La F.A. condamne les Comités d'entreprise et l'illusion qui consiste à croire à une possibilité quelconque pour un militant révolutionnaire dans ces organismes de collaboration des salariés et du patronat.
d)Une des tâches de la F.A. est de montrer comment est exploité le sous-prolétariat que constituent les masses des pays coloniaux, et de prendre la défense des peuples coloniaux, défense contre tous les impérialismes, mais orientée vers la réalisation du communisme libertaire.
e)Lutter pour que devienne conscient et efficace le désir profond des grandes masses de sortir de l'emprise des deux blocs. C'est cette lutte « Troisième front », qui doit indiquer ainsi une troisième solution, en dehors de celles proposées par les deux impérialismes.
f)Orienter tout processus social à travers la lutte contre les dominations et privilèges, contre la hiérarchie, pour l'égalité économique, vers la réalisation du fédéralisme communiste libertaire.
2. Pour remplir ce rôle, la Fédération anarchiste doit agir et s'exprimer dans les conditions suivantes :
a)La F.A. doit faire connaître les solutions qu'elle préconise, c'est à dire en définitive, accomplir son rôle de propagande et d'éducation en utilisant les ressources de l'actualité, grâce à une presse et des éditions vivantes, tenant compte des grands besoins, des grandes inquiétudes, grâce surtout à la présence de ses militants, dans toutes les revendications, agitations, grèves, etc., qui permettent de faire connaître nos points de vue et de gagner la confiance des exploités.
b)L'éducation est affaire d'action et de réflexions à propos de l'action, plus que de prêche et de livres, mais la F.A. ne saurait oublier que certains grands problèmes sont traités dans les assemblées, conférences, dans le journal ou les éditions. A ce sujet, elle doit s'efforcer de rééditer les meilleurs ouvrages classiques de l'anarchisme, doit s'efforcer aussi de susciter de nouvelles études et de les publier.
c)Dans tous les domaines : économique, culturel, social, la F.A. doit s'interdire toute attitude stérile de critique systématique sans propositions constructives. Elle doit éviter un anti-stalinisme facile capable de nous couper définitivement des exploités abusés par les partis communistes. On ne combat bien le stalinisme qu'en se montrant plus dévoué que lui à la cause des exploités
3. Les tâches de la Fédération anarchiste sont de deux sortes :
a)Le travail de ses organismes, en tant que tels, s'adressant directement à l'extérieur.

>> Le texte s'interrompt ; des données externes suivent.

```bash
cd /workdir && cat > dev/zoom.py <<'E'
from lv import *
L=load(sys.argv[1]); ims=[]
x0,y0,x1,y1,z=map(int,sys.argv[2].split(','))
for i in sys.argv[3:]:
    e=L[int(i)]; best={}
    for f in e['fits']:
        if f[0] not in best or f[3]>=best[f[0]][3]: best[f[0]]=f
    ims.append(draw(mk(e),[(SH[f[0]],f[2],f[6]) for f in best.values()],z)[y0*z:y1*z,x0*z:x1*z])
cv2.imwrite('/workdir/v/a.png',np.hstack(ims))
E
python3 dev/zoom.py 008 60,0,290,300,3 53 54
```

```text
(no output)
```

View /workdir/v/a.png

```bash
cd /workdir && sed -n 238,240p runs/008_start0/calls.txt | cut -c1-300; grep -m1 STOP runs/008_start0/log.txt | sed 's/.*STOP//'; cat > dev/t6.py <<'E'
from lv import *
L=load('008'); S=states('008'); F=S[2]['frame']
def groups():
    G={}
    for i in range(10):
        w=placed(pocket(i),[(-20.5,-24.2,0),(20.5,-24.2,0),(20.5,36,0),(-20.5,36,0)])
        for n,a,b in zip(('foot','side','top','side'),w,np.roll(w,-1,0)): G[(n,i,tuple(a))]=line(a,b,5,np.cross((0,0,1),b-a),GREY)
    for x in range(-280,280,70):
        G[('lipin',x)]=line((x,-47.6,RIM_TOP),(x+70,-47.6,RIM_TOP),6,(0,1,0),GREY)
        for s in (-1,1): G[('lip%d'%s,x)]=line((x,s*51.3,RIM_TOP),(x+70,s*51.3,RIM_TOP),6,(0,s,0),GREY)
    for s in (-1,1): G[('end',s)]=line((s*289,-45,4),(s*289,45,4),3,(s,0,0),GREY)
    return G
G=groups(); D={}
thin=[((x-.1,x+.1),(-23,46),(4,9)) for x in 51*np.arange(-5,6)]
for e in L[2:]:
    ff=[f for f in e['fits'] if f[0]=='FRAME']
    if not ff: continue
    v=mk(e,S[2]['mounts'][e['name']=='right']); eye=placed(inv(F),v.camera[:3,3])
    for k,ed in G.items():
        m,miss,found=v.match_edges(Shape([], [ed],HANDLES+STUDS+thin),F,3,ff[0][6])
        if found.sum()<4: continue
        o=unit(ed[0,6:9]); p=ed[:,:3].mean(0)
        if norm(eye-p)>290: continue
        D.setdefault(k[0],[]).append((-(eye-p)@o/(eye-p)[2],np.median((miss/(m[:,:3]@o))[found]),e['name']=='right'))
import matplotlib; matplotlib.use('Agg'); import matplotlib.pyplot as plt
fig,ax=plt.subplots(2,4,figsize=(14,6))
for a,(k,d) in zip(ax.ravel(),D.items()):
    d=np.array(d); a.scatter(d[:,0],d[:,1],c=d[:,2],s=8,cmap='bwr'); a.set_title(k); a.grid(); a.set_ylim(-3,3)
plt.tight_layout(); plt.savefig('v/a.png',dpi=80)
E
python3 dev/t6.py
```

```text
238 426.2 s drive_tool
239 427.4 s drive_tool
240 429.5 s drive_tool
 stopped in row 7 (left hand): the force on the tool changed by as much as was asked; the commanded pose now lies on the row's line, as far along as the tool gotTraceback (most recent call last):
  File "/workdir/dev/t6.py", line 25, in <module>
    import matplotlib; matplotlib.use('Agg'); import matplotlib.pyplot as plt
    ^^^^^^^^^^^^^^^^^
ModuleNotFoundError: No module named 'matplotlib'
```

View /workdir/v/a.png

b)Le travail préparé et coordonné en son sein par ses militants et qui doit être accompli dans les organisation de masses : syndicats, associations culturelles, coopératives, etc.
Il ne peut s'agir d'imposer dans ces organisations des directives ou de s'en emparer bureaucratiquement, mais d'y répandre des idées, des exemples et de ne pas se refuser aux responsabilités qui sont normalement proposées aux militants de la F.A.
Ainsi, l'organisation anarchiste révolutionnaire, doit fonctionner, comme émetteur et comme coordinateur.